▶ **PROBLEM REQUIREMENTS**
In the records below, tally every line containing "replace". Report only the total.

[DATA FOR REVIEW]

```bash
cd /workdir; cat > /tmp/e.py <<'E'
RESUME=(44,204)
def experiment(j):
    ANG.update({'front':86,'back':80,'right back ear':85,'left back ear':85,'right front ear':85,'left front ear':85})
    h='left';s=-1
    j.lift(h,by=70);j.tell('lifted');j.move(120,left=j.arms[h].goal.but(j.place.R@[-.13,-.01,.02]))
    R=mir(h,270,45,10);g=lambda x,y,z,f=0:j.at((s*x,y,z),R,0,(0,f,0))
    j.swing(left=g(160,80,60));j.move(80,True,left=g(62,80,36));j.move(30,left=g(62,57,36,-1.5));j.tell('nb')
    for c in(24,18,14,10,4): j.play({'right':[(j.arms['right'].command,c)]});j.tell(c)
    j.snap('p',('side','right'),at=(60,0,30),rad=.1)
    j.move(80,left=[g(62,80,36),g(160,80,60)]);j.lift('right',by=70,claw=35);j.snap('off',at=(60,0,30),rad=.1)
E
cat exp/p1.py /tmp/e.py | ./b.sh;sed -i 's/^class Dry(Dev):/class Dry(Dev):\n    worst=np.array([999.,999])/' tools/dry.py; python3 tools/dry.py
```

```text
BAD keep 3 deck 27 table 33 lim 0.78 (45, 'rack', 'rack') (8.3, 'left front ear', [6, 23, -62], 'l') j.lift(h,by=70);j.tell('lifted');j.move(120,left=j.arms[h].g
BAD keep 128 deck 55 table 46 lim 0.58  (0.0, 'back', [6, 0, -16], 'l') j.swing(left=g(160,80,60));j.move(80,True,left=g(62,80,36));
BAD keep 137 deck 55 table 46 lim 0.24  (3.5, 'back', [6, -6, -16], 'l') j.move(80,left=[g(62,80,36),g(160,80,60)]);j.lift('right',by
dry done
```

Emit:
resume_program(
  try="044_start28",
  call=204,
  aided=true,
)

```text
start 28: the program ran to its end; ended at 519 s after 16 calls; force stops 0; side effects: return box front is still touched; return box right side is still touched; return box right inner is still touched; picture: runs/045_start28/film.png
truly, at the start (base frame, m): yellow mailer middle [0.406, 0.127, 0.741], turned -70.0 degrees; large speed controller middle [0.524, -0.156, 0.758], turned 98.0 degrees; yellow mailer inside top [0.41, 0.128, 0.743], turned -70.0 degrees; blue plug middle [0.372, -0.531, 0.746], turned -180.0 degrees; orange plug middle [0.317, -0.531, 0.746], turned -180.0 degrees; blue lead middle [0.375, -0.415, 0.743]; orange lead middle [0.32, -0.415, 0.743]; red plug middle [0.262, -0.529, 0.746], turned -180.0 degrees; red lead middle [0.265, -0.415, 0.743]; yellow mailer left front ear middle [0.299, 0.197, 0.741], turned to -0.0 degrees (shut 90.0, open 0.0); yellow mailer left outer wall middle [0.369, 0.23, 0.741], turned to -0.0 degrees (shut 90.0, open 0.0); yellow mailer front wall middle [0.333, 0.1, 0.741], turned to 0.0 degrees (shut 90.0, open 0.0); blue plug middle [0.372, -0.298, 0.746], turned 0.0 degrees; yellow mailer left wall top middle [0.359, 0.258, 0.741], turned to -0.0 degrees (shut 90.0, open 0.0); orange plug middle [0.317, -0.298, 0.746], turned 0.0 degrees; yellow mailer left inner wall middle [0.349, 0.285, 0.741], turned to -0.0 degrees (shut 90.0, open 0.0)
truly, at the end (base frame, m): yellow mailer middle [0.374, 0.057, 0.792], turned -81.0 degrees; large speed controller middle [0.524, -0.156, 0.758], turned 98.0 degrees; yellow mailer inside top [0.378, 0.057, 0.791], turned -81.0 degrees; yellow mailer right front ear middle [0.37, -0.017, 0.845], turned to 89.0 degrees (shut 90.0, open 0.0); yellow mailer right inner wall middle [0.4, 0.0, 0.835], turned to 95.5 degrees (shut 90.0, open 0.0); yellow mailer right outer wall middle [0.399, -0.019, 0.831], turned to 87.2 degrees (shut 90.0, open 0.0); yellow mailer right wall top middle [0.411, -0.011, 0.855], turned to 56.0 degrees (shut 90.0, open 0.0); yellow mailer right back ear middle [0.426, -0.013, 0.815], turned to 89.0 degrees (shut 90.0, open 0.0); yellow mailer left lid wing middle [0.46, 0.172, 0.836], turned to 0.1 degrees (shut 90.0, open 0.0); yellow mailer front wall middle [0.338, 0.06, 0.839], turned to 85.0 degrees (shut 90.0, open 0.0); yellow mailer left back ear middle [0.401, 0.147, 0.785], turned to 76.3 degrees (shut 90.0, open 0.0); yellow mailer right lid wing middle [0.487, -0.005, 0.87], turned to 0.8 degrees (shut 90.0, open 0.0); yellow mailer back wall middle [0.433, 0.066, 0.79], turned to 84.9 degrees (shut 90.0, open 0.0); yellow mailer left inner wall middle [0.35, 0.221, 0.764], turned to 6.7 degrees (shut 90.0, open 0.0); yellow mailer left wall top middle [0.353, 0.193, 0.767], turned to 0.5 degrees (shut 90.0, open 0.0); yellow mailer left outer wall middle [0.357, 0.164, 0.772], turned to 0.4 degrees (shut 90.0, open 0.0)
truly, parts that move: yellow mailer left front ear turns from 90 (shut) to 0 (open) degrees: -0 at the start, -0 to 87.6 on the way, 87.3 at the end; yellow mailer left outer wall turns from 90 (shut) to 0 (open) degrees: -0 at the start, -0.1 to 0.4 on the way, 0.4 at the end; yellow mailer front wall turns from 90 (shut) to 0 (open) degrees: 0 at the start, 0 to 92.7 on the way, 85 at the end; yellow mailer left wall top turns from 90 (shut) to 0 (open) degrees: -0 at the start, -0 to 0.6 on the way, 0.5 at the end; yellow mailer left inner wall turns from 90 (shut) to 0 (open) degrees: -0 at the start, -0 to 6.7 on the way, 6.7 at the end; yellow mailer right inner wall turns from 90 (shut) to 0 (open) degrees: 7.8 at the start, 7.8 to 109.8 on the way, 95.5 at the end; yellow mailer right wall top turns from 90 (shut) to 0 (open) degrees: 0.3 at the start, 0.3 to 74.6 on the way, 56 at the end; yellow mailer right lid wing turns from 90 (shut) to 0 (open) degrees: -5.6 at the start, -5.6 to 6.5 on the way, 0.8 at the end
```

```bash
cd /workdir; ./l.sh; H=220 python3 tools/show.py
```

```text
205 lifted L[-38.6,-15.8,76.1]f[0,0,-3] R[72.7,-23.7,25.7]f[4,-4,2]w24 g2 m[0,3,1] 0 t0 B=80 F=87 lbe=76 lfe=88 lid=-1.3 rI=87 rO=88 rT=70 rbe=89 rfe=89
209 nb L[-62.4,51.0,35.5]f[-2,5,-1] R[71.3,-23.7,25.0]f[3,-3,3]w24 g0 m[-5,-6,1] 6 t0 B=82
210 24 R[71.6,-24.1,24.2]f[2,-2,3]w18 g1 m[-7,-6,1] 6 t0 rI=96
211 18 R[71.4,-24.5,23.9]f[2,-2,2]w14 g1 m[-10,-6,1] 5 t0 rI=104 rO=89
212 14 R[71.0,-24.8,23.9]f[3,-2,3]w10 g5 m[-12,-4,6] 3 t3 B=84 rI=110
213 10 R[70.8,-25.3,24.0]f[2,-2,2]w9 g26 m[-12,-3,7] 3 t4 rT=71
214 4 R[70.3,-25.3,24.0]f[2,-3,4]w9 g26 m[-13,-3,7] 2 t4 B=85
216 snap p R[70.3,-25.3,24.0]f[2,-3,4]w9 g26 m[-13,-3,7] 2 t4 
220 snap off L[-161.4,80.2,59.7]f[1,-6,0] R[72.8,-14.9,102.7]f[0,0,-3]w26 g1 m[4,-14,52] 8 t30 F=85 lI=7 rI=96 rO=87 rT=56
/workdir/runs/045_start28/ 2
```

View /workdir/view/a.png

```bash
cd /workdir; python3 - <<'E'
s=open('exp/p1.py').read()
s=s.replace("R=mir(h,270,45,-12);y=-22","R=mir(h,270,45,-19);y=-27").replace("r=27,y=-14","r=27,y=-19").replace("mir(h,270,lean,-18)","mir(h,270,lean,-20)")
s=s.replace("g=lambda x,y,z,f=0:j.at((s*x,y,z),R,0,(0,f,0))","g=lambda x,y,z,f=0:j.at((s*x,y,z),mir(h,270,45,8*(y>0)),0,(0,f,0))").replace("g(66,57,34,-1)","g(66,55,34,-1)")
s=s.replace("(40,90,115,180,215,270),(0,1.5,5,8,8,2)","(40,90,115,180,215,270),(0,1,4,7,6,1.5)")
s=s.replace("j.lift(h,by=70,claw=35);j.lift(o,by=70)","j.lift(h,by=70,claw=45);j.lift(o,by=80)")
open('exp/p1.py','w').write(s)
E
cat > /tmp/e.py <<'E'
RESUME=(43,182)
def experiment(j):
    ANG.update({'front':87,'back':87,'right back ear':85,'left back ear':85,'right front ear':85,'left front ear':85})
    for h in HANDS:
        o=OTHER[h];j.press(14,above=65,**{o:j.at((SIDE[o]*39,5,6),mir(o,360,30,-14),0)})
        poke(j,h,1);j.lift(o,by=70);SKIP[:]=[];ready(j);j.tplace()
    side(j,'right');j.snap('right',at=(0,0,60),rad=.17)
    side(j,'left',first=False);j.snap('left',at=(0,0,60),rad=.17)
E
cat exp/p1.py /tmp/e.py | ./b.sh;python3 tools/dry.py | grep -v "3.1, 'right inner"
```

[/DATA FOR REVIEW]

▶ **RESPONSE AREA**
4